Title
Adapter CAR technologies to steer T cell function and track T cell fait through in vivo imaging with radioligands
Research Area
CAR-T cell engineering, molecular imaging, theranostics
Project Summary
This project is dedicated to the investigation of programmable adapter CARs, that are conceptually attractive because one or several tumor antigens can be targeted concurrently or sequentially to increase or maintain therapeutic pressure against difficult-to-treat cancers. We are pursuing a novel platform that is based on diketone (DK)-peptidomimetic adapters that covalently bind to a reactive lysine residue in the scFv of a chemically reactive CAR (CARCP, clone h38C2). In the first project period, we have demonstrated that T cells expressing this CARCP can be programmed with RGD-DK peptidomimetic adapters to confer specific and potent anti-tumor reactivity against αvβ3-integrin expressing cancers (incl. melanoma, breast, lung and renal cancer) in preclinical models in vitro and in vivo. A major challenge and knowledge gap for the use of CARCP-T cells is how to achieve and maintain adapter molecule concentrations in tumor tissue that ensure optimal CAR-T cell function. Both underdosing and overdosing of adapters – relative to CAR-T cells and tumor cells – will lead to ineffective therapy. To address this challenge, we propose in vivo imaging to determine the concentration of CAR-T cells, CARCP and tumor antigen by PET. This approach is based on our prior work with RGD-based radioligands for αvβ3-integrins that are already commonly used for PET imaging in animal models and patients. Further, we have recently developed a highly sensitive reporter gene approach for imaging CAR-T cells in vivo (DTPA-R). Using these tools, the strategic objective for this project in the second funding period is to enhance the therapeutic aspect of tumor targeting with the CARCP adapter platform and to integrate the diagnostic aspect of CARCP-T cell tracking and monitoring in vivo. The specific aims are to derive detailed insights into the pharmacokinetic (PK) of radiolabeled RGD-DK adapters and CAR-T cells through in vivo PET imaging and mathematical modelling in order to devise refined adapter designs and dose schedules that are optimal for anti-tumor efficacy.
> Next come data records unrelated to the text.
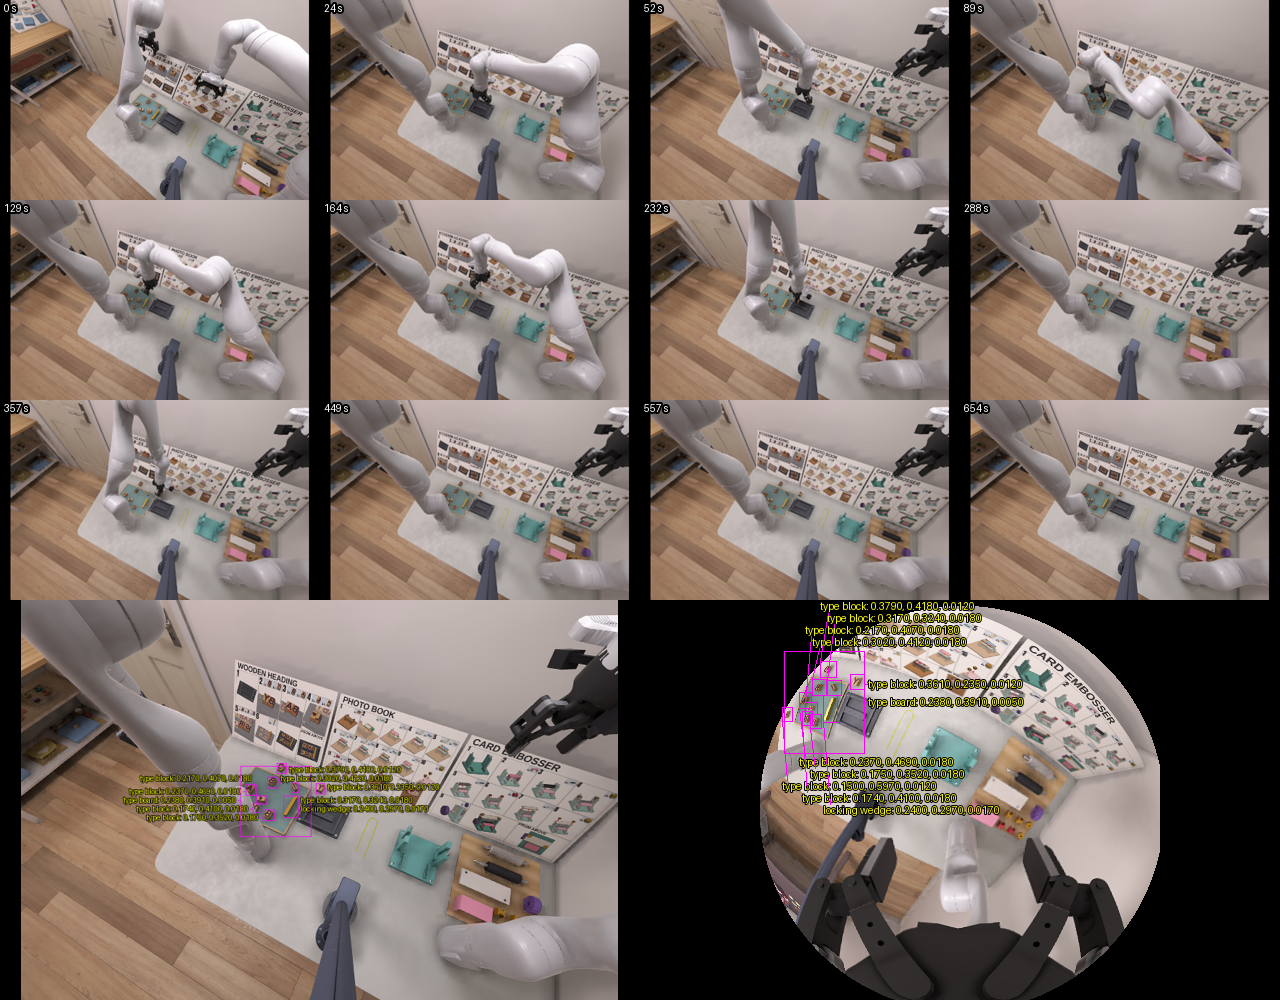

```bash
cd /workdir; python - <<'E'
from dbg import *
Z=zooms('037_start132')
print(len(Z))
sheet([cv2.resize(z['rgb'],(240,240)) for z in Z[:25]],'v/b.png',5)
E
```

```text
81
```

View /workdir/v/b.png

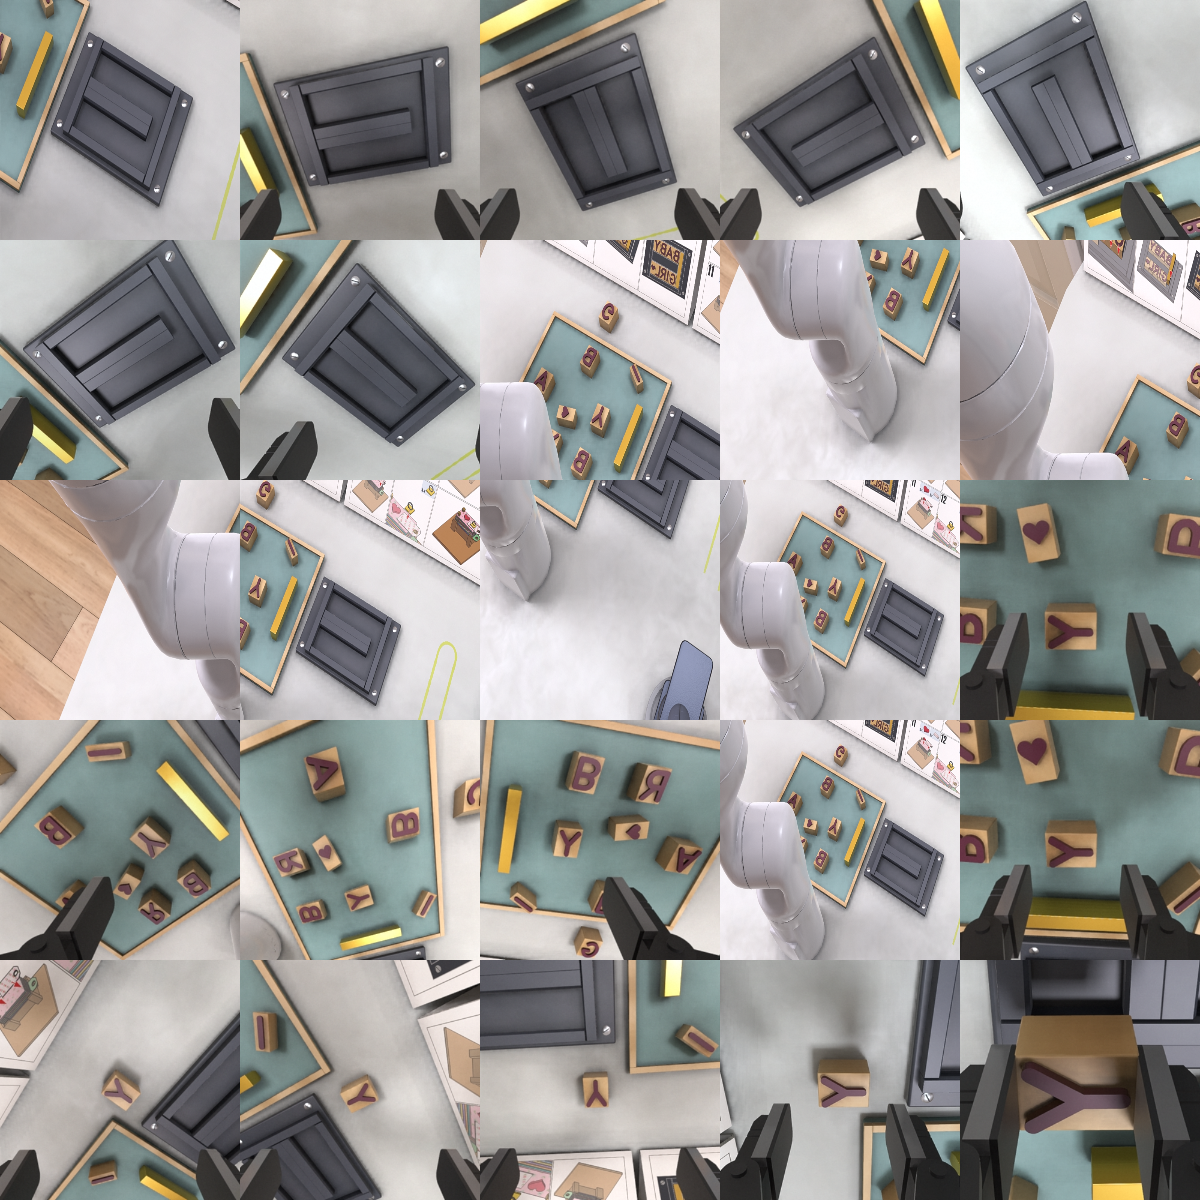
We will also investigate a new class of adapter molecules based on peptides that contain metal complexes of the chelator DOTA. To target these molecules, we will use a scFv with picomolar affinity for DOTA-metal complexes to construct a CAR. The key advantage of this approach is that many DOTA-labeled compounds are already used clinically in nuclear medicine for imaging and treating various cancers. These ligands are metabolically stable in humans and have optimal PK attributes for tumor uptake. Thus, DOTA-binding CAR-T cells (CARDOTA) have enormous potential for clinical translation. In the work program for the second funding period, we will compare the anti-tumor reactivity that can be conferred with the CARCP and CARDOTA approach and the ability to support in vivo imaging with radiolabeled adapters. Furthermore, we will determine if the DTPA-R system can be used to read out the functional state of CAR-T cells in vivo. For this aim we will express DTPA-R under the control of inducible promoters or alternatively study bivalent ligands that bind to the reporter protein and a T cell activation marker (e.g. CD69).
The overall ambition of this project is to develop CAR-T cells that can be programmed to confer specific anti-tumor efficacy and that can be tracked and monitored through PET imaging in vivo. These advances will also be useful for TCR-transgenic T cells in infectious and malignant diseases and contribute to the overall objectives of the CRC.